Apa pelajaran yang bisa kita petik dari kisah di atas? Model beragama (meski dalam kisah di atas menggunakan istilah beriman, saya memilih menggunakan istilah beragama supaya lebih luas cakupannya) tidak harus rumit. Kisah perempuan sederhana itu mengingatkan saya kepada emak saya. Dan, saya kira ibu-ibu pada umumnya di pedesaan.

Emak saya hanya sempat sekolah sampai kelas IV SD. Tentu saja wawasan keilmuan keislamannya sangat biasa. Namun, emak taat menjalankan ajaran agama. Shalat, mengaji, puasa, bersedekah sesuai kemampuannya. Beliau dengan penuh keikhlasan dan kesabaran mengurus lima anaknya. Tidak pernah mengeluh dan menuntut. Menjalani kehidupan dengan keridhaan.

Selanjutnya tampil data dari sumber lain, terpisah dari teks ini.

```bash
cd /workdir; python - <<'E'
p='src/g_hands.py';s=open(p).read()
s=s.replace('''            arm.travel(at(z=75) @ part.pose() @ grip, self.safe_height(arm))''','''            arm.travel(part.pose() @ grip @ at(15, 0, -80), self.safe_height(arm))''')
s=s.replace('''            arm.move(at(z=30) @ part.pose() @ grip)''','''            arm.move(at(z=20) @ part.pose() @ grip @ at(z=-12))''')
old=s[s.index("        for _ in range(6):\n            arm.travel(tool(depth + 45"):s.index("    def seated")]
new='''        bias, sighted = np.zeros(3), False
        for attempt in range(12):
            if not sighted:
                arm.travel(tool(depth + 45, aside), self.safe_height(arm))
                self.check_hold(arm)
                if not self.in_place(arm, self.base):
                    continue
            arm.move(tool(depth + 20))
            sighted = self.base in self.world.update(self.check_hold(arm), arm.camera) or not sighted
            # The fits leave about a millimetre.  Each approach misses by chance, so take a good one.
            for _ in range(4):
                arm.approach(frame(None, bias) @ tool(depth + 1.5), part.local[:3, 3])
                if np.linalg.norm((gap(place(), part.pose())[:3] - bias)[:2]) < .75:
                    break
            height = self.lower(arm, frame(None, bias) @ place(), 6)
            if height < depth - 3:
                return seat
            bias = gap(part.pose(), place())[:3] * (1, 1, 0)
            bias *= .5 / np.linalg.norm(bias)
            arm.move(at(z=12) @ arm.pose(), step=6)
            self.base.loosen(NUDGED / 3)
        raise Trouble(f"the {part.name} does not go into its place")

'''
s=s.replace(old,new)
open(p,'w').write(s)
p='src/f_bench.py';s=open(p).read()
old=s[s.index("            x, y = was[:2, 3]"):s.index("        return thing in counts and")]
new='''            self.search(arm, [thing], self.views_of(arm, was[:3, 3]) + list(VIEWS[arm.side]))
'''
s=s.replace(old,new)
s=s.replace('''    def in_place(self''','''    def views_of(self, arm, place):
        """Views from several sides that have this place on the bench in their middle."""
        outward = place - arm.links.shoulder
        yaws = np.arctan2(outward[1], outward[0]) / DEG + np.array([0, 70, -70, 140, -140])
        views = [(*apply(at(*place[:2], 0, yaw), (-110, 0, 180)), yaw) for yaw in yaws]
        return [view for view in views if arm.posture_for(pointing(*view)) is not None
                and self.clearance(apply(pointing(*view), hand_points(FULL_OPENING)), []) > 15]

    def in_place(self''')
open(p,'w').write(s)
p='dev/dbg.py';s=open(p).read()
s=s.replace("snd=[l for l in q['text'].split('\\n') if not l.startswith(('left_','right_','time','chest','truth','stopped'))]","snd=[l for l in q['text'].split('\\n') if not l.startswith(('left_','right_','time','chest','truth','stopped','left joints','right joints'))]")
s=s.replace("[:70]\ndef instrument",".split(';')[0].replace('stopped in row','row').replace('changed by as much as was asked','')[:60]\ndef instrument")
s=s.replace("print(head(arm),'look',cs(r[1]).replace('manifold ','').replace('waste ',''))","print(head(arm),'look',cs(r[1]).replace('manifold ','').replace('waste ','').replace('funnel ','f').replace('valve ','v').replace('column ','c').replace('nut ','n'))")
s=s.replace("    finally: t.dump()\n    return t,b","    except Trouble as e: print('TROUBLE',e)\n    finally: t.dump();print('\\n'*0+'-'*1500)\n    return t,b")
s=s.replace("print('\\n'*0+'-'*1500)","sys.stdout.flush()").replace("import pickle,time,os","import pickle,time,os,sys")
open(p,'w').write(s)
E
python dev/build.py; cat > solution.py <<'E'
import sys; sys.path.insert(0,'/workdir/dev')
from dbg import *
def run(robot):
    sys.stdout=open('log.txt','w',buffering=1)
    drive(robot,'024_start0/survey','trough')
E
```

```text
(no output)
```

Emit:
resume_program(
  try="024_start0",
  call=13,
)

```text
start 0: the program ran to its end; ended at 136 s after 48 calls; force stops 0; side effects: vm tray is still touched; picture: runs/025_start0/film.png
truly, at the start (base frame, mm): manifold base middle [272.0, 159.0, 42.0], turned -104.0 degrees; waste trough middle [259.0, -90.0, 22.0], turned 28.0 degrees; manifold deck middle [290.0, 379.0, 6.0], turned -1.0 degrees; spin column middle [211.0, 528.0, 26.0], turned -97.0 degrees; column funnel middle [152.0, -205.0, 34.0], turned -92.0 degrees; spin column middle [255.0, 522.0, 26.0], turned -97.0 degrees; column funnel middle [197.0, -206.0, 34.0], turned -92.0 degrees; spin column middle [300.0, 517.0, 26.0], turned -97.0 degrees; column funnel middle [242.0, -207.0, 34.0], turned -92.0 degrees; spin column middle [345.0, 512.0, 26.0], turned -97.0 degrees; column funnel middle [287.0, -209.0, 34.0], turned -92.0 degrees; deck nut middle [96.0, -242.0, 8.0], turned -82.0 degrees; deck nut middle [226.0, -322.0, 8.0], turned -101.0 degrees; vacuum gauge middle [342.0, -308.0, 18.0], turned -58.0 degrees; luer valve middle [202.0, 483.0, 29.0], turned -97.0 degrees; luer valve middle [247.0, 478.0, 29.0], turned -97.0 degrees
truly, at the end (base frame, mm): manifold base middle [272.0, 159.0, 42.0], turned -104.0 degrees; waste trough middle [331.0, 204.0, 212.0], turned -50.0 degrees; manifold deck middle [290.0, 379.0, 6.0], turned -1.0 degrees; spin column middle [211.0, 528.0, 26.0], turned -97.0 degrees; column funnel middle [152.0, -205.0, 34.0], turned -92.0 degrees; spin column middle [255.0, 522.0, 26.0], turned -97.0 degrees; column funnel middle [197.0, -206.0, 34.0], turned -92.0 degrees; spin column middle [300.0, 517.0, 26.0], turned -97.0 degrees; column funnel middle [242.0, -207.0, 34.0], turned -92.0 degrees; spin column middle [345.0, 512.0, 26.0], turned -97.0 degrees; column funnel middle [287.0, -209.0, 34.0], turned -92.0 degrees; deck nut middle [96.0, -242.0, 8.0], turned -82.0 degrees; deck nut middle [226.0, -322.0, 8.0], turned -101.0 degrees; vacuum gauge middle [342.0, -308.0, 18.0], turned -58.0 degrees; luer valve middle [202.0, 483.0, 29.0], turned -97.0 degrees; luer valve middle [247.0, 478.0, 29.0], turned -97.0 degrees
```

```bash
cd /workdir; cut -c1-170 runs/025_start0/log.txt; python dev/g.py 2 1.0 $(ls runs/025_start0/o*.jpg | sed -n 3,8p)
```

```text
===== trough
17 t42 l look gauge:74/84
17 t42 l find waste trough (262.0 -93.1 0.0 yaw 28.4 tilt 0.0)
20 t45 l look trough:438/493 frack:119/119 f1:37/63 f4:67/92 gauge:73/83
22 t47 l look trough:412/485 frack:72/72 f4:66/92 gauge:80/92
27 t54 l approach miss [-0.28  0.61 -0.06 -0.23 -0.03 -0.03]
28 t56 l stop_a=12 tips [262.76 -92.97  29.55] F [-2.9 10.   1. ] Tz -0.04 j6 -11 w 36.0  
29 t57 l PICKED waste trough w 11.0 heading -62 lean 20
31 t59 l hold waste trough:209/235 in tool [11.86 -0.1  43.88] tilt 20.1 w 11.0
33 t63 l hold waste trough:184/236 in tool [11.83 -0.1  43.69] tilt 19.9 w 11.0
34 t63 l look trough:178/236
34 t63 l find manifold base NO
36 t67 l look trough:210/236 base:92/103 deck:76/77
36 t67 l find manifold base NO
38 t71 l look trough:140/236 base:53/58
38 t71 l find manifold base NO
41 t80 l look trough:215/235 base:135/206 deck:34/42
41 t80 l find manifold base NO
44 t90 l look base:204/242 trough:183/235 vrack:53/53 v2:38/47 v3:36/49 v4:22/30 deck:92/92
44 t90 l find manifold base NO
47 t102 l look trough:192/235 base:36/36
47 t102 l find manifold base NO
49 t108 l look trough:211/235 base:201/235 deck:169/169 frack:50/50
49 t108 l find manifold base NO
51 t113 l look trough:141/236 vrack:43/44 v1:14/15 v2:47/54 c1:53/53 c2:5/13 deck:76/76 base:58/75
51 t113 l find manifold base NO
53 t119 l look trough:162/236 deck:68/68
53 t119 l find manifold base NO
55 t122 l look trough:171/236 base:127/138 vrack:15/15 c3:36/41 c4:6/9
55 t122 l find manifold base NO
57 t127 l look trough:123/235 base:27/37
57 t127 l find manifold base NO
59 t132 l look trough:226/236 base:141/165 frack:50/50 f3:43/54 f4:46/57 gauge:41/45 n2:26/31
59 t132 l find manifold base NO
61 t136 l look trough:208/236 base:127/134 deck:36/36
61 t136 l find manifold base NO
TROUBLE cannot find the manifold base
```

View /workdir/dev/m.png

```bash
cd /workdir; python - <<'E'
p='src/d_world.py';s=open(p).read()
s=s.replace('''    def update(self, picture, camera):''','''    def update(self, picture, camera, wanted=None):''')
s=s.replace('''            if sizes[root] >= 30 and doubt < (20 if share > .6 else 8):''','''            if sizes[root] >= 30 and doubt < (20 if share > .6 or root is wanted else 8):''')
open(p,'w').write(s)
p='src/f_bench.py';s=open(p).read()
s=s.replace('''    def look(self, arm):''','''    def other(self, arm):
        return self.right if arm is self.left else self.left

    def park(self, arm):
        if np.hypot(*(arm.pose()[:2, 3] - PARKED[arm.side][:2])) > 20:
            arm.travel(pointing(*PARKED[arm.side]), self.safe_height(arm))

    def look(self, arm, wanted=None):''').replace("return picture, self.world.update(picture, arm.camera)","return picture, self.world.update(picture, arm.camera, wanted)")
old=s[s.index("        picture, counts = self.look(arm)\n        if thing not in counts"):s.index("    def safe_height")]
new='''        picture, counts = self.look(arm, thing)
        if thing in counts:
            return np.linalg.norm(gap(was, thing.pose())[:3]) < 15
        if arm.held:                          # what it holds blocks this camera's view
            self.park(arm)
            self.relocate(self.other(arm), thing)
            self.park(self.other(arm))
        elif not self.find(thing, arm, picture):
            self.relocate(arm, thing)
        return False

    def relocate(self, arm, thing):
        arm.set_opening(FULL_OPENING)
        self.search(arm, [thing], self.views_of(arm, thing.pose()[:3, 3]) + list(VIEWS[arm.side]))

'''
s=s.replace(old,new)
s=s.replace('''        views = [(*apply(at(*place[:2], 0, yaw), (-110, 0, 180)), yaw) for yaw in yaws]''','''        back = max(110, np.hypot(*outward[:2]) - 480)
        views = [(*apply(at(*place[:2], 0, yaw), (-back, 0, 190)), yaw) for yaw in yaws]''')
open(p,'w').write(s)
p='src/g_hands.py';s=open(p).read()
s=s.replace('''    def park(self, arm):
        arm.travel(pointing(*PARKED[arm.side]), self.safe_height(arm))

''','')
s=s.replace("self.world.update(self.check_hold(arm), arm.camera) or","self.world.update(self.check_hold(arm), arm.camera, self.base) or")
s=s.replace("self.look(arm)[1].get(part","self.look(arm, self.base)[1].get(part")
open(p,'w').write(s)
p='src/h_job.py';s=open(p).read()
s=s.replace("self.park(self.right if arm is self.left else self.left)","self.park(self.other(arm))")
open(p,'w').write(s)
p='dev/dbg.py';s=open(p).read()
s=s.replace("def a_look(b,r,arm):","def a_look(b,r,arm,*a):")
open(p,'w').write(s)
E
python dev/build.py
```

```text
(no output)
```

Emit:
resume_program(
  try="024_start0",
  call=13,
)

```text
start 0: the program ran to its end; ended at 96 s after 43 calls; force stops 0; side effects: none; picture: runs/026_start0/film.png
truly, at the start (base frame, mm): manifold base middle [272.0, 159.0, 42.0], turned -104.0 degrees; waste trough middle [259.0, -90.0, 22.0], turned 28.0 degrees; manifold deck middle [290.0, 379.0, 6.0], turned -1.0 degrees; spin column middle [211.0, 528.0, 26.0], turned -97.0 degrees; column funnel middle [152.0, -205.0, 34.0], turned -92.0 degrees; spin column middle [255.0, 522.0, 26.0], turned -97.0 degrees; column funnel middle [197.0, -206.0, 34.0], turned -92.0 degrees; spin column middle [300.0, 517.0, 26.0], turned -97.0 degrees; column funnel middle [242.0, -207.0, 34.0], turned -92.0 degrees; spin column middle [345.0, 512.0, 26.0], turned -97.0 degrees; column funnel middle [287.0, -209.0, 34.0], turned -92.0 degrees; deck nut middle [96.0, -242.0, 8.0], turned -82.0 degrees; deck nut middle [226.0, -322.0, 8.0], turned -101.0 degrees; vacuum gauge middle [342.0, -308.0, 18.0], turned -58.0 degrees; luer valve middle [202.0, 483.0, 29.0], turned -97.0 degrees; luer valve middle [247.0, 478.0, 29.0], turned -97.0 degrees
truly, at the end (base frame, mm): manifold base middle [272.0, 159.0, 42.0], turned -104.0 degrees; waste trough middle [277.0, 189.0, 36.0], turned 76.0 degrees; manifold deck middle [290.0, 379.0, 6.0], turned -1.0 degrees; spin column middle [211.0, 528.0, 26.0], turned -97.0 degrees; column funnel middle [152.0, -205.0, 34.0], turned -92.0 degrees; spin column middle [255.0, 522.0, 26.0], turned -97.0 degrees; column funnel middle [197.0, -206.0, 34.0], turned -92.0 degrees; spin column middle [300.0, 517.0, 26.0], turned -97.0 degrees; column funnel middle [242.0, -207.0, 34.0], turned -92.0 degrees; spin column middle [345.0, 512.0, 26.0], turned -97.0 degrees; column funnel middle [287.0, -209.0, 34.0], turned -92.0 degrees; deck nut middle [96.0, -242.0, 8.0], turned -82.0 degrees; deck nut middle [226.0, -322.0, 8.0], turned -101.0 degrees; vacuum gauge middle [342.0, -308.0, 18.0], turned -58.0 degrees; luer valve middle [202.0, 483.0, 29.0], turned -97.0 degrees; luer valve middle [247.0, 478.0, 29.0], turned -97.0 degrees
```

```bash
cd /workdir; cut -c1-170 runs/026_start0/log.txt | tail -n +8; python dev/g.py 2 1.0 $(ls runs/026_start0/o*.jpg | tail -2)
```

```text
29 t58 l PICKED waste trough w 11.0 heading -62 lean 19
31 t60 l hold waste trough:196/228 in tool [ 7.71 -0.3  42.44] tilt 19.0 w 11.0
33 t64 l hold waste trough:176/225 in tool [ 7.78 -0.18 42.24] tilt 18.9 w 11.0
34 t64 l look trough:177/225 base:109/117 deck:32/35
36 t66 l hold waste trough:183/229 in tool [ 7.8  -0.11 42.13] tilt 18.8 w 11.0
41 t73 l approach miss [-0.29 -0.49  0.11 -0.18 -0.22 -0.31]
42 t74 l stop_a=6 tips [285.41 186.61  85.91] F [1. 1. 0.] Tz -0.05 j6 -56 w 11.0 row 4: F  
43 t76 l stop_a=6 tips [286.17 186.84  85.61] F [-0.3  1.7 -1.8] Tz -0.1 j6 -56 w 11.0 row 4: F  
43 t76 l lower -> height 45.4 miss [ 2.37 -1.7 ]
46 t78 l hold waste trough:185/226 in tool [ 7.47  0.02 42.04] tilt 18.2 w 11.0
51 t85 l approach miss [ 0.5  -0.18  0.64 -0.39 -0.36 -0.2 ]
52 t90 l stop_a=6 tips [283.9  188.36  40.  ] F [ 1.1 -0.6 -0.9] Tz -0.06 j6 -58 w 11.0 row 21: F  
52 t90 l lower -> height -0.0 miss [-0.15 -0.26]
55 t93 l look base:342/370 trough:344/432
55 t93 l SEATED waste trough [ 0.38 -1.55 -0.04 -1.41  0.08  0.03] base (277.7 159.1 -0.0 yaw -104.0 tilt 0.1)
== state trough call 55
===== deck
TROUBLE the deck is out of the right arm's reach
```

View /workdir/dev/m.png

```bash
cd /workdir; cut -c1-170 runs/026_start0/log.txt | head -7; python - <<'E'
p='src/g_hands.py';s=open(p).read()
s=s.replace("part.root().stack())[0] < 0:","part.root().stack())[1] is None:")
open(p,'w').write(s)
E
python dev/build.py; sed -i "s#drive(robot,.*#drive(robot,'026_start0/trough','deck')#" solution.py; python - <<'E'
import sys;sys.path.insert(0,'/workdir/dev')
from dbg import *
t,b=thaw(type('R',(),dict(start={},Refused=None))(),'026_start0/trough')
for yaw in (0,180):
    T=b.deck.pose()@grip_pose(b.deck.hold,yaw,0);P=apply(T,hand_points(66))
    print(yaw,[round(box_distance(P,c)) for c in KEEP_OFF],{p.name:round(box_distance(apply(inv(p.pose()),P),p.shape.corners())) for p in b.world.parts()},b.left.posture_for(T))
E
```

Bicara akidah, cukup dengan menghafal sifat wajib 20, sifat mustahil 20, dan 1 sifat jaiz bagi Allah. Kemudian, 4 sifat wajib, 4 sifat mustahil, dan 1 sifat jaiz bagi rasul. Inilah isi kitab aqidah al-awam. Emak sebatas hafal saja tanpa paham maknanya secara mendalam.

Intinya yakin dan beriman kepada Allah, malaikat, kitab, rasul, hari kiamat, qadha dan qadar. Kemudian, menjalankan rukun Islam dan menampilkan akhlak yang baik. Sesederhana itu. Namun, justru kesederhanaan itu yang bisa jadi memiliki nilai tinggi di sisi Allah. Keikhlasan dan keridhaan dalam menjalankan agama, inilah barangkali yang sepintas sederhana, tapi sesungguhnya tinggi sekali nilainya. Model beragama seperti ini akan melahirkan ketentraman, kedamaian, dan kebahagiaan.

Saya dan mungkin Anda semua yang berpendidikan tinggi; sarjana, magister, doktor, bahkan sampai profesor belum tentu memiliki penghayatan beragama seperti penghayatan ibu kita dalam beragama meski beragama secara sederhana. Pada bab keikhlasan dan keridhaan dalam menjalankan agama misalnya, rasanya kita kalah jauh dari ibu kita.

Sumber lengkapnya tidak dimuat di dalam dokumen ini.